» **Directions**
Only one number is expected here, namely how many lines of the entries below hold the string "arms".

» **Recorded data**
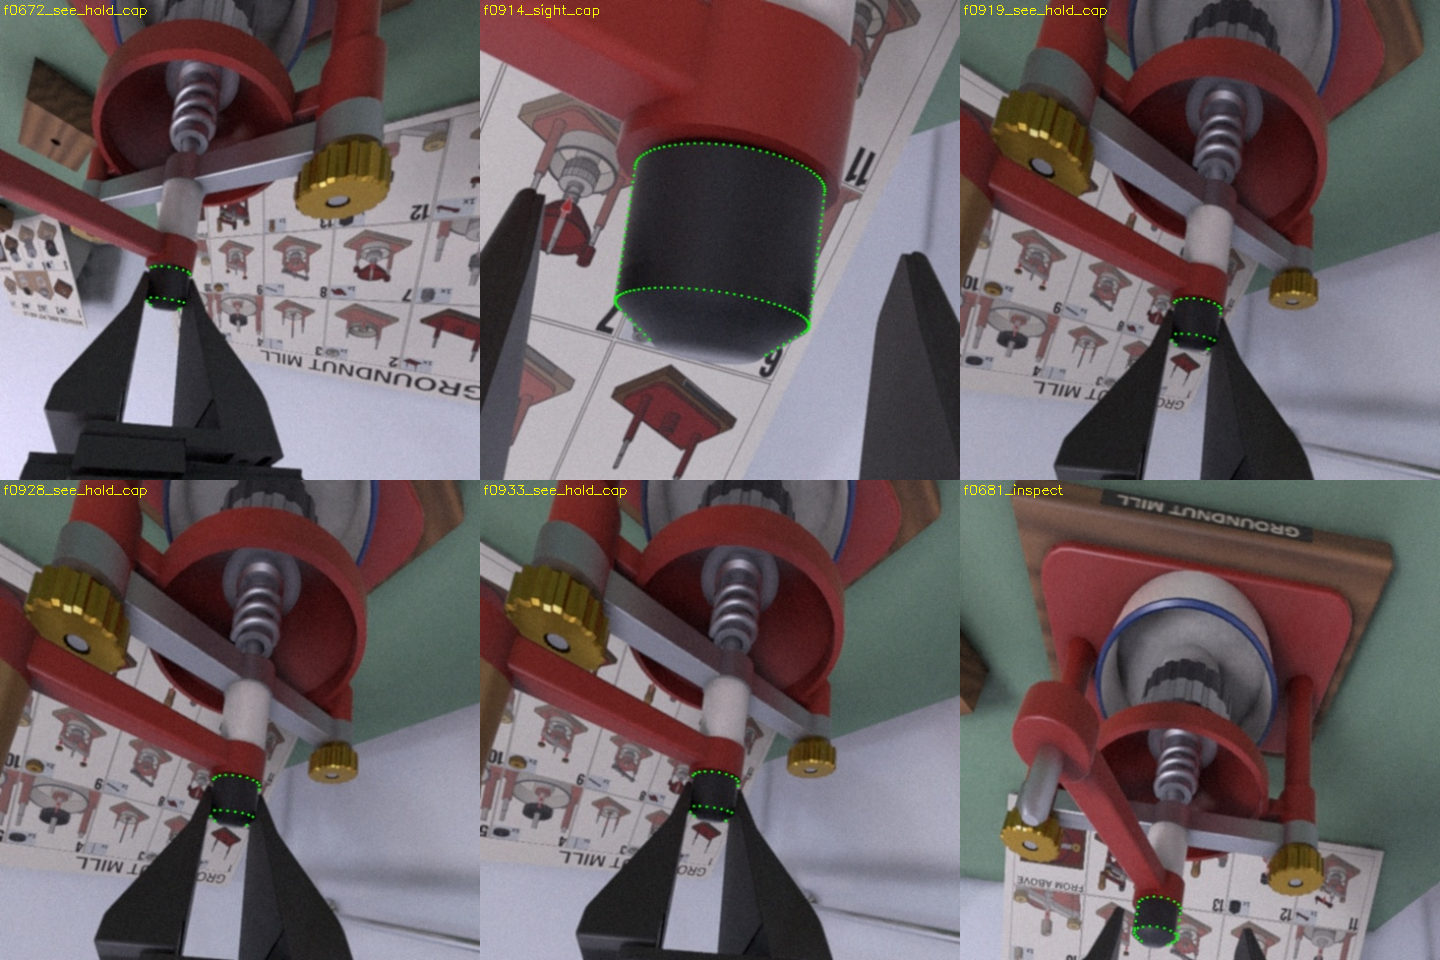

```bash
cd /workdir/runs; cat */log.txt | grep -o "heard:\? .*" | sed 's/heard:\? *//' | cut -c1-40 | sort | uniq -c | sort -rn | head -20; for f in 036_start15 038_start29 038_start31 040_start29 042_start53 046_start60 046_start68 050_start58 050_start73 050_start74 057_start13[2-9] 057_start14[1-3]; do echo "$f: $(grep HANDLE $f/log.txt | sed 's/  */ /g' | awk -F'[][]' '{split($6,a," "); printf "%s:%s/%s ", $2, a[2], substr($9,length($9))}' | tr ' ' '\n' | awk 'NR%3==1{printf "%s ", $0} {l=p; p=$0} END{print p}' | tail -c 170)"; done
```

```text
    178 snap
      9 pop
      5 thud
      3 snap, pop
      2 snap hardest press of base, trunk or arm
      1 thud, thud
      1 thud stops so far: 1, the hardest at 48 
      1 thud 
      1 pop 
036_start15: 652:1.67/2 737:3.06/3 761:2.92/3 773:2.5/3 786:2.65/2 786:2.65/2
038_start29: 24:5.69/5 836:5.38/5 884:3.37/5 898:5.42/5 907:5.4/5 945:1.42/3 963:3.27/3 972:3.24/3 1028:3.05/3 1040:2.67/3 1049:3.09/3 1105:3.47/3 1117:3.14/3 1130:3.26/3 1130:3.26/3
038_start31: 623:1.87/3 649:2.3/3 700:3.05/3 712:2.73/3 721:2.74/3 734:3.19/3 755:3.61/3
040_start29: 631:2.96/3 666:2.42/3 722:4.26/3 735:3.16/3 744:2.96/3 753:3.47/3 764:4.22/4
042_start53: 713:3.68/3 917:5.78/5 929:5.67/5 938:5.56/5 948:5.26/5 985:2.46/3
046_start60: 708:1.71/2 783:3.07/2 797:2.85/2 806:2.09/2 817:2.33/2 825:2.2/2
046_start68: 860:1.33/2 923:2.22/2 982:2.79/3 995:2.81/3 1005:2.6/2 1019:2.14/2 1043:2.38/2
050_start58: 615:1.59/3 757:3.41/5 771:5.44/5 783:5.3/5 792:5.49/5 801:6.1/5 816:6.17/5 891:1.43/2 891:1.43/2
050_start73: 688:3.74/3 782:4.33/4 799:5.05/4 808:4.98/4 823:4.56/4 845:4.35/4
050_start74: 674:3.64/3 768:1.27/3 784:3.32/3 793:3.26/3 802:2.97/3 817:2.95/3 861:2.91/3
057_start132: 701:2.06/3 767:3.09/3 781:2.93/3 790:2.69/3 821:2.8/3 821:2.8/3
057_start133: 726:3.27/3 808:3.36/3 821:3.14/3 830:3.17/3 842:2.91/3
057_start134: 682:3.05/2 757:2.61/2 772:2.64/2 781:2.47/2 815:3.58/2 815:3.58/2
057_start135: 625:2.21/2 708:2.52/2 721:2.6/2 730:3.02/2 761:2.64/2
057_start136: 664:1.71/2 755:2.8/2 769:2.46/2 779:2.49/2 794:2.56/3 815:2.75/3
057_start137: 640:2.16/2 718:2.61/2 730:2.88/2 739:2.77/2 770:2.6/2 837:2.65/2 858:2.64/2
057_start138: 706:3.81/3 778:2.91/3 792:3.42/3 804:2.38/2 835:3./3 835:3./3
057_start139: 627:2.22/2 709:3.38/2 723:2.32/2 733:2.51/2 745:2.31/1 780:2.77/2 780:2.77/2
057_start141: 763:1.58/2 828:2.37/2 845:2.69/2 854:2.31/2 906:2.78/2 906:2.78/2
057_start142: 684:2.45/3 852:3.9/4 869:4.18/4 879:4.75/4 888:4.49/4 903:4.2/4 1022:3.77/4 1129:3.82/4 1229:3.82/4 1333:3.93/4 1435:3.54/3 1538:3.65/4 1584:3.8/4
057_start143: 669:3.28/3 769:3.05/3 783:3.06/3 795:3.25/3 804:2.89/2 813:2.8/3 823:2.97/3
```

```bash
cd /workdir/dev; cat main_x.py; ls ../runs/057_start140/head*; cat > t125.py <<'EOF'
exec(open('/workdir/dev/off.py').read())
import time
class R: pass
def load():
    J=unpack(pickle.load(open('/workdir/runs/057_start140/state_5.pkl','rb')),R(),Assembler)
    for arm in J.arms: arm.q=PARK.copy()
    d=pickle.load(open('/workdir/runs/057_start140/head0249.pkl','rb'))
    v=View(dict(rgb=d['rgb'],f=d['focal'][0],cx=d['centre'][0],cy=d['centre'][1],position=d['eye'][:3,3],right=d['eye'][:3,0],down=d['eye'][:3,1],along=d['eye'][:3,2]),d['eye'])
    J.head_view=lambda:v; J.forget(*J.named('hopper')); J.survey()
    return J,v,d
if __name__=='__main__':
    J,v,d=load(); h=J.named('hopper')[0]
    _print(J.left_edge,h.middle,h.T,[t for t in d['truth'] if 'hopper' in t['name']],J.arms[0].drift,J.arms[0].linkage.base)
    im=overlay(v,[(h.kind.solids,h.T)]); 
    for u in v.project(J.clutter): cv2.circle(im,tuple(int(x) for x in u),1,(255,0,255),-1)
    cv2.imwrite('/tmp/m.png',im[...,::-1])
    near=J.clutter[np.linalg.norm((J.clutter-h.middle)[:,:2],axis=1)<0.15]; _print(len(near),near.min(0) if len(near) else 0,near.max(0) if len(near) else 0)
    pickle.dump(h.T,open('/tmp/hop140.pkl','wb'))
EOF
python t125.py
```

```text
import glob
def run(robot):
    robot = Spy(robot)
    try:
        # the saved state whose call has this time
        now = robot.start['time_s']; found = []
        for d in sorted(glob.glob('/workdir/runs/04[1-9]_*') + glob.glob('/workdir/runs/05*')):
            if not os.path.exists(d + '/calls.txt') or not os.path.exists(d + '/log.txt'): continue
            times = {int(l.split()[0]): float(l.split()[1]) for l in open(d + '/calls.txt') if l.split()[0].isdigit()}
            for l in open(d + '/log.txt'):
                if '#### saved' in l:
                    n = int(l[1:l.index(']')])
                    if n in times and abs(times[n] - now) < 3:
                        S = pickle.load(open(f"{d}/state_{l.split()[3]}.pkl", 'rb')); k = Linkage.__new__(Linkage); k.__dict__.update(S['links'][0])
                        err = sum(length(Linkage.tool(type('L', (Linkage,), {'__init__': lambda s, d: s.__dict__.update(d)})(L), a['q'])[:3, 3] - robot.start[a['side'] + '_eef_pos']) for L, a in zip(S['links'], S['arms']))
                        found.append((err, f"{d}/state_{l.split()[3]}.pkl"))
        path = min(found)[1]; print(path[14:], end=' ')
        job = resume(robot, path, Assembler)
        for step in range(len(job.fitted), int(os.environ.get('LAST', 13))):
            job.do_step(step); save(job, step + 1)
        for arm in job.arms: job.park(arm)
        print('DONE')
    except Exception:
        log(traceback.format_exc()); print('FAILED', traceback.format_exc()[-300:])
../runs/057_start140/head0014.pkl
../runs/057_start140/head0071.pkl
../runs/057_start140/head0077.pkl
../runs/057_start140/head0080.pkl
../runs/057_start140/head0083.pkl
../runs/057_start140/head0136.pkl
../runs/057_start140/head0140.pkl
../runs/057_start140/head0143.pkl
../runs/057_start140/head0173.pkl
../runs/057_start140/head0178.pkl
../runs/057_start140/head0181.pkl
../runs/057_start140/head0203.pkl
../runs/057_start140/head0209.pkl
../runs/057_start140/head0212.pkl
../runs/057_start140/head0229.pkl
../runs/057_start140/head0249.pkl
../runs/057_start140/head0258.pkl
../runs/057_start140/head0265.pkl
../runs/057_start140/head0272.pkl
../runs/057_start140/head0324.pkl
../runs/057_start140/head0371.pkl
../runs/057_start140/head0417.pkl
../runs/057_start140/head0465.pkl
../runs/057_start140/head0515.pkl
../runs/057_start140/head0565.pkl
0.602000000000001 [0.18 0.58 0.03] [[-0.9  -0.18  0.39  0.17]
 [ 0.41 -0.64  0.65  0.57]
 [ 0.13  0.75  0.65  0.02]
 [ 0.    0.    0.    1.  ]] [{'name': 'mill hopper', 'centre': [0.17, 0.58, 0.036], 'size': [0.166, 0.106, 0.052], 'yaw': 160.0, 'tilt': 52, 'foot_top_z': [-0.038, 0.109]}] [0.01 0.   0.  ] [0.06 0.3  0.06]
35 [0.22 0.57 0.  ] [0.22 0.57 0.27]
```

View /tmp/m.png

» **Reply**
4